La conjoncture économique actuelle a donc fait trébucher le plan de redressement de la retraite complémentaire sur sa première marche. Quid des étapes suivantes ? Il fait peu de doutes que ces mesures à long terme ne suffiront pas à renflouer les caisses de l’AGIRC ARRCO à hauteur des préconisations de la Cour des Comptes. Par exemple, l’impopulaire mesure du bonus / malus (pénalité ou récompense temporaire en fonction de la date choisie pour partir en retraite) ne devrait rapporter que 800 M€ par an, et elle entre en concurrence avec la cotisation AGFF qui devrait donc disparaître. Les projections chiffrées et très complètes de la Direction du Trésor sont à l’évidence bien optimistes et semblent surtout destinées à permettre à la France de répondre aux critères requis par Bruxelles.

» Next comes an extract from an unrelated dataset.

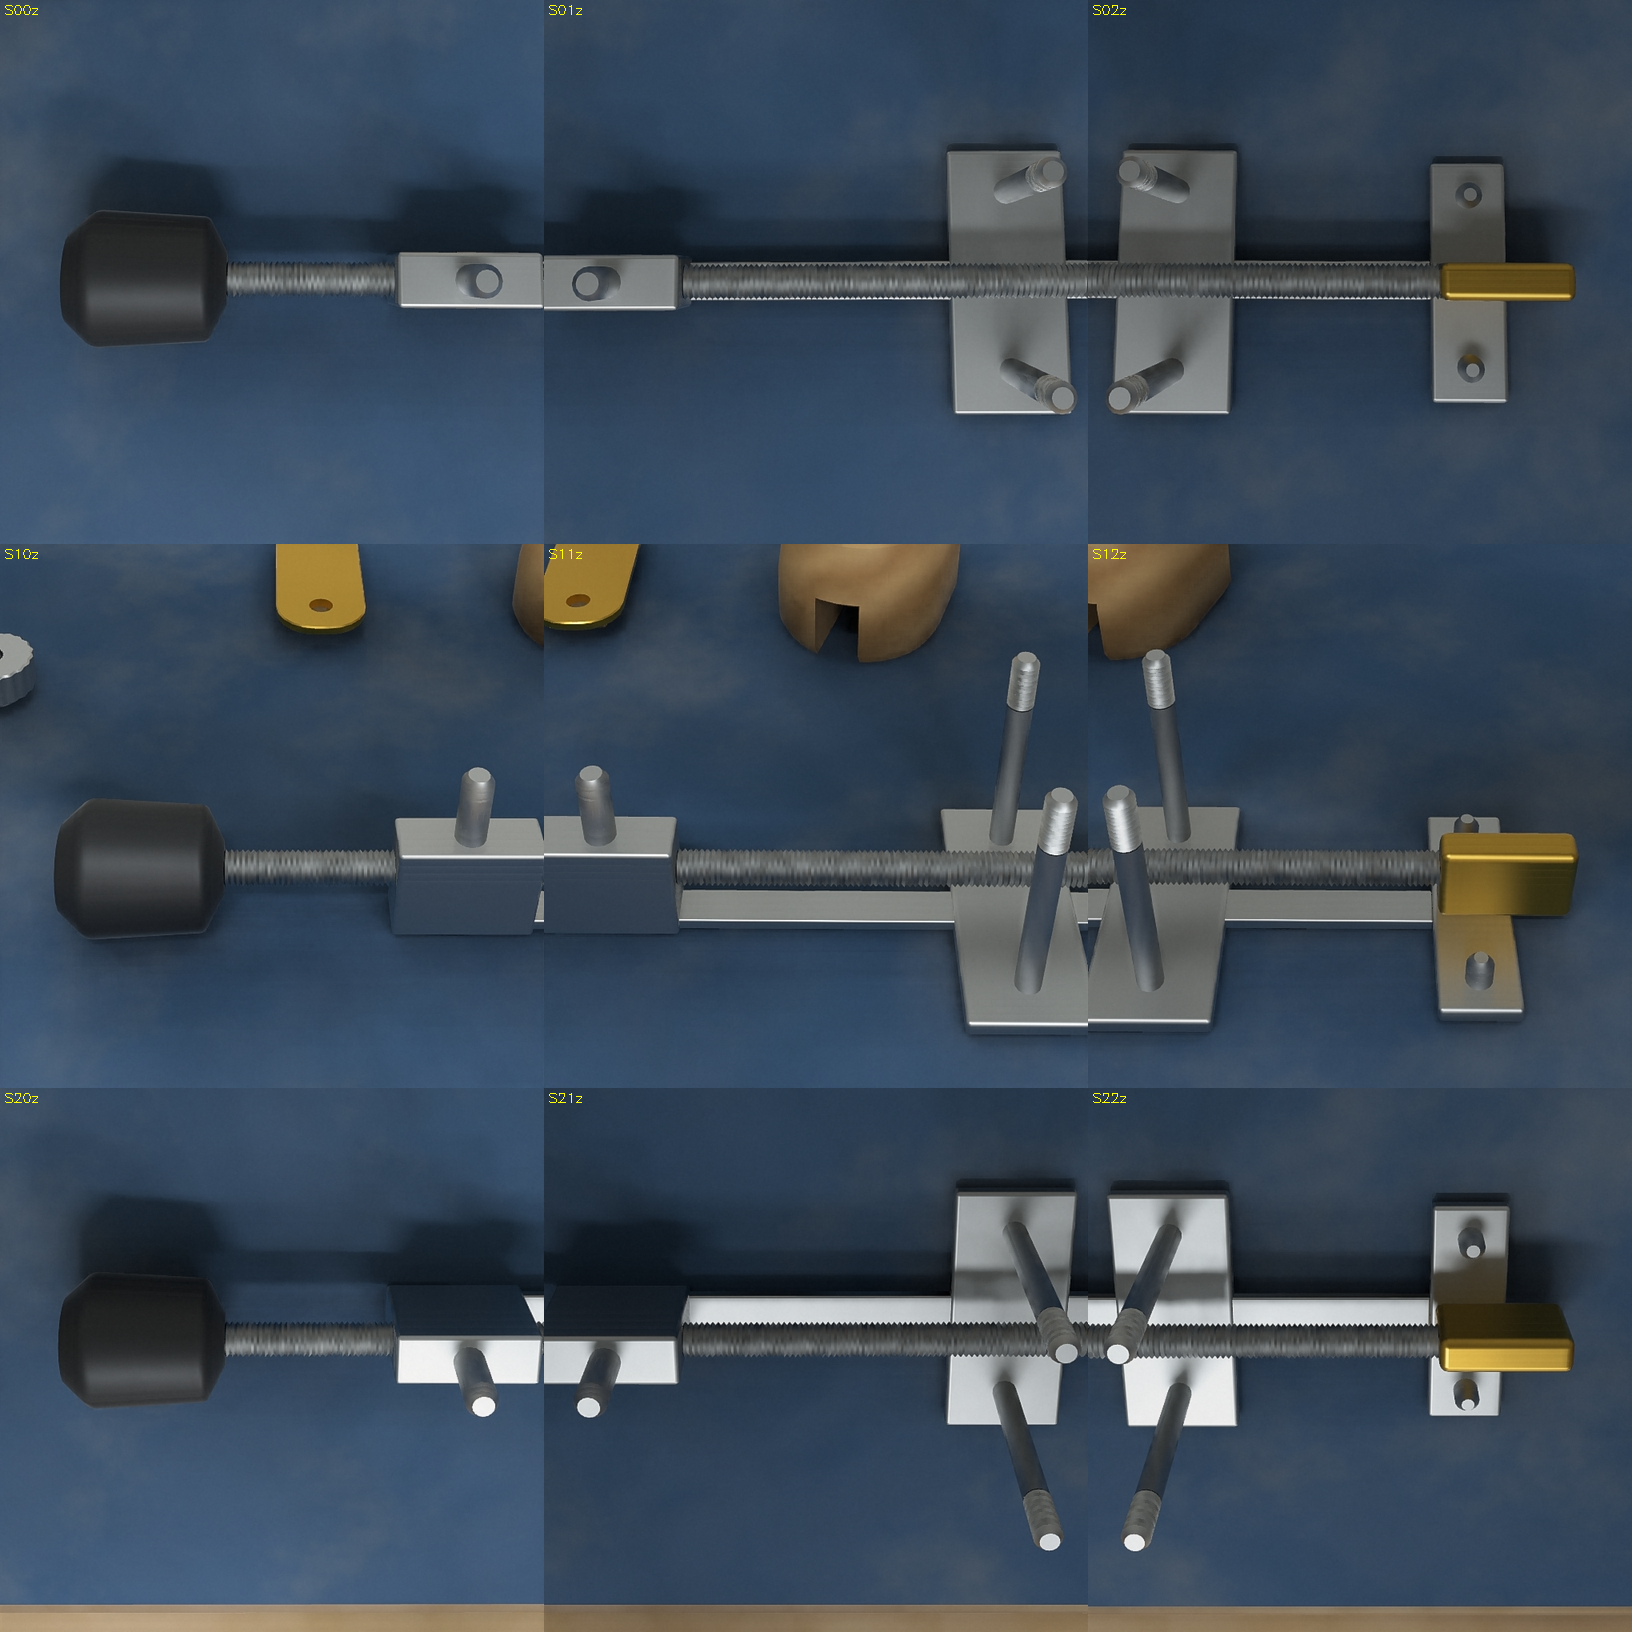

La réforme est loin d’être terminée et, on le voit, tâtonne encore un peu.

 

Leviers : le dispositif de l’accord AGIRC ARRCO du 30/10/2015 est paramétrable. Il est constitué de différents leviers dont les taux, seuils et plafonds, ou modalités qui peuvent être modifiés en accord avec les partenaires sociaux en fonction des besoins conjoncturels, sans avoir à refondre la structure même de l’accord.

Taux de transformation : taux de transformation du salaire en rente. Il s’agit du taux qui, appliqué au montant du dernier salaire, permet d’obtenir le montant de la rente de retraite d’un salarié.

Malus : l’une des dispositions de l’accord AGIRC ARRCO du 30/10/2015 est un système de bonus / malus accordé au salarié en fonction de son choix de date de départ à la retraite, entre 60 et 67 ans : malus de 10 % sur le montant de la rente entre 60 et 63 ans, bonus de 10 % entre 64 et 67 ans.

Taux d’appel : taux appliqué au montant d’une cotisation pour en déterminer son prix d’achat. Actuellement, une cotisation de 100 € est payée 125 € car le taux d’appel est égal à 125 %.

Sur/sous indexation : revalorisation d’un indice majorée ou minorée par rapport à son indicateur de référence (= indicateur ± x point).